Knowledgebase-Requiring a State Park to Hook Onto the Town's Sewer Line If the Park Territory Was Annexed Into the Town


Information Product

Title:Requiring a State Park to Hook Onto the Town's Sewer Line If the Park Territory Was Annexed Into the Town
Summary:MTAS was asked whether a town could require a nearby state park to hook onto the town's sewer line if the park territory was annexed into the town.
Original Author:Moore, Todd
Co-Author:
Product Create Date:03/28/96
Last Reviewed on::12/05/2016
Subject:Utilities--Compelling connections; Sewers; Annexation; Parks and recreation--Laws and regulations; Parks and recreation
Type:Legal Opinion
Legal Opinion:

Reference Documents:

Text of Document: March 28, 1996


This letter is in response to your question regarding whether your city could require a nearby state park to hook onto the town's sewer line if the park territory was annexed into the town. I will admit from the outset that there is not a clear answer to this question under current law. However, I will attempt to outline the competing arguments.

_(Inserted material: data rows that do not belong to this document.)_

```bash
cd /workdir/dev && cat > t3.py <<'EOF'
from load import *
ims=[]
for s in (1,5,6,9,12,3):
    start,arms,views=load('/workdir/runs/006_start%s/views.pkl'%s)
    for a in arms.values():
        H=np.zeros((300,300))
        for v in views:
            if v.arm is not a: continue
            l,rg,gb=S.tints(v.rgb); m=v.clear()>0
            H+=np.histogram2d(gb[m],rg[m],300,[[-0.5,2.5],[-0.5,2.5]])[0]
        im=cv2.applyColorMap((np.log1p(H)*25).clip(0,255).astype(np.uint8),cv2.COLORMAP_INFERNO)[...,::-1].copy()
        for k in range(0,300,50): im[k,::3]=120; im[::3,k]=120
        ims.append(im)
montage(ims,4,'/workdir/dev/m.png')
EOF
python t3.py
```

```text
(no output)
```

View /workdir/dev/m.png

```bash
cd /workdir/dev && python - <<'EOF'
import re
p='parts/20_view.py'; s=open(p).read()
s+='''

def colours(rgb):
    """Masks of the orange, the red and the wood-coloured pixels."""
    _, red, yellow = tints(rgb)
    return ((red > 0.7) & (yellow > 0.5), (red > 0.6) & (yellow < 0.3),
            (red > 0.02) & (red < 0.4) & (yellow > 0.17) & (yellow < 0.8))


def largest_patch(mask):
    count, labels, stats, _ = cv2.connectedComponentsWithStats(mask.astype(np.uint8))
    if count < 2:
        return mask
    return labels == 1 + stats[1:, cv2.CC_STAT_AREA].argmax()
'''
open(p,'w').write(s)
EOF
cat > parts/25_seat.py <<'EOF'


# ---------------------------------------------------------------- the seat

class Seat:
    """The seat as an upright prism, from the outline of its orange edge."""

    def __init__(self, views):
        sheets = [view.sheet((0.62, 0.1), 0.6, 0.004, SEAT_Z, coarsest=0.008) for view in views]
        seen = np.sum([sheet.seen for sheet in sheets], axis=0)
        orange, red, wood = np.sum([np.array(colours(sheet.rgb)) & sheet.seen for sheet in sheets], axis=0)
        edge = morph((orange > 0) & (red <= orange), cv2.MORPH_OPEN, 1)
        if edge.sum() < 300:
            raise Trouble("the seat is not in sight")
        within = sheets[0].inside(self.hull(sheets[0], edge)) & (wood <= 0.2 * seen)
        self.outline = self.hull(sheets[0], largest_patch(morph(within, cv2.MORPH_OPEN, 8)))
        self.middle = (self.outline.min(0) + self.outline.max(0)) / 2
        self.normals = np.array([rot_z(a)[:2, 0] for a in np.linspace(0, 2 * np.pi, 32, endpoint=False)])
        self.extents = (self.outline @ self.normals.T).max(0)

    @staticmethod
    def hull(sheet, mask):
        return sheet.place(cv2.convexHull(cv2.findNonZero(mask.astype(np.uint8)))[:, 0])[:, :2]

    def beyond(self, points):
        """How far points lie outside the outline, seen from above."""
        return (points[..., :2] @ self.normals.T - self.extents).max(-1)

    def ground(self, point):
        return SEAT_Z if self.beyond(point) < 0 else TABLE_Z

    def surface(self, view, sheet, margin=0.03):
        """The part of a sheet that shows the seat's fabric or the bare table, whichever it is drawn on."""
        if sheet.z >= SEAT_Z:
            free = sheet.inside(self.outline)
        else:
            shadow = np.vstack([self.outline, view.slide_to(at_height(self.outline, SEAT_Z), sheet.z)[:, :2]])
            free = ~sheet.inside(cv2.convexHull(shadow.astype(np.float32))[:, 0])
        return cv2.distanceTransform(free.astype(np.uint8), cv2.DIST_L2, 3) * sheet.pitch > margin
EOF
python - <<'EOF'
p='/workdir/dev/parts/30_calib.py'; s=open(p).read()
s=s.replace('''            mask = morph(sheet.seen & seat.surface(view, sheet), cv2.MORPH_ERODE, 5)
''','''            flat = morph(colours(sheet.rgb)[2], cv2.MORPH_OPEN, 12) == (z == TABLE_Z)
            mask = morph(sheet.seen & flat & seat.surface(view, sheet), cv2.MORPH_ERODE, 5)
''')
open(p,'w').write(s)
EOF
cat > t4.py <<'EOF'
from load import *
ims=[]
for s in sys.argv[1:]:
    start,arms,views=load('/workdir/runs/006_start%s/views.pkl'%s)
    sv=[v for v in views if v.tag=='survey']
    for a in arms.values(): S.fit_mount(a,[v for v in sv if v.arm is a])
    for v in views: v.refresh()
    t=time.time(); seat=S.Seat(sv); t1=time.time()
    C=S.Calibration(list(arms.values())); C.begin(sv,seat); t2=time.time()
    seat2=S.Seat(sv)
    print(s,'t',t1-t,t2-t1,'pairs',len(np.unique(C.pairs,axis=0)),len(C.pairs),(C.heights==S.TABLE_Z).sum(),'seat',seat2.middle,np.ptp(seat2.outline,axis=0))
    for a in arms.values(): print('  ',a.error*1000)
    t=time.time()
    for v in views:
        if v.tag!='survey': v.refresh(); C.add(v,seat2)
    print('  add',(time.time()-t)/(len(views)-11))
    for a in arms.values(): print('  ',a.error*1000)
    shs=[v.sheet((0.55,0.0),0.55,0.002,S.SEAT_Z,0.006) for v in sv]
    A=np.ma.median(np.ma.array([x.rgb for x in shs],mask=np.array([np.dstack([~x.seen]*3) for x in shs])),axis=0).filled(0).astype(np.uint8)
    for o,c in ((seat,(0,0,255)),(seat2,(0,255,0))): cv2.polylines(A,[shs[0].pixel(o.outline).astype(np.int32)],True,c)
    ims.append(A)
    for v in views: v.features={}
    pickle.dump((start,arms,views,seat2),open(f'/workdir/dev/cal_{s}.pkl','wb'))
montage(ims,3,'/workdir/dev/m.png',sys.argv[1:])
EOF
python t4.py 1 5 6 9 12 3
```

There are two separate statutes that support the argument that the town can require the park to connect to the sewer. The first, T.C.A. 68-221-209 and T.C.A. 7-35-201, both of which relate to the municipalities right to require connection to a sewer to assure the payment of bonds issued for sewage. The second, T.C.A. 6-51-111, relates to the town's exclusive right to provide municipal services to the annexed territory.

The Tennessee Department of Environment and Conservation has taken the position that as a department of the sovereign government of Tennessee it is not subject to these statutes, but is only subject to those statutes that specifically name the state. The basic rule as set forth by the Tennessee Supreme Court in Keeble v. City of Alcoa, 204 Tenn. 286, 289, 319 S.W.2d 249, 250 (1958) is as follows:

Tennessee has long been committed to the rule that a state, or political subdivision thereof, is not subject to a statute unless specifically mentioned therein or unless application thereto is necessarily implied.

The courts have gone on to hold that there is a "legally imposed inference of the non-inclusion of the sovereign" in a general statute, "unless the language impels ... the clear conclusion that the Legislature intended to bind the sovereign." Harrison Const. Co. v. Gibson Cty. Bd. of Ed., 642 S.W.2d 148, 151 (Tenn.Ct.App. 1982). Therefore, the ultimate answer to this question will depend on whether a court will find that the General Assembly intended any of the potentially applicable statutes to bind the sovereign.

Despite this general rule, there are instances where the state is subject to its general laws. For example, the Tennessee Attorney General has opined that the fee provisions of the Solid Waste Management Act of 1991 apply to state entities. See Tennessee Attorney General's Opinion No. 91-88 (a copy of which is enclosed). Following a similar analysis that the court used in Keeble, the AG determined that the language of the statute and the State's public policy would impel the conclusion that the State was subject to the Act. The same argument can be made in this instance with regard to requiring connection to sewer lines.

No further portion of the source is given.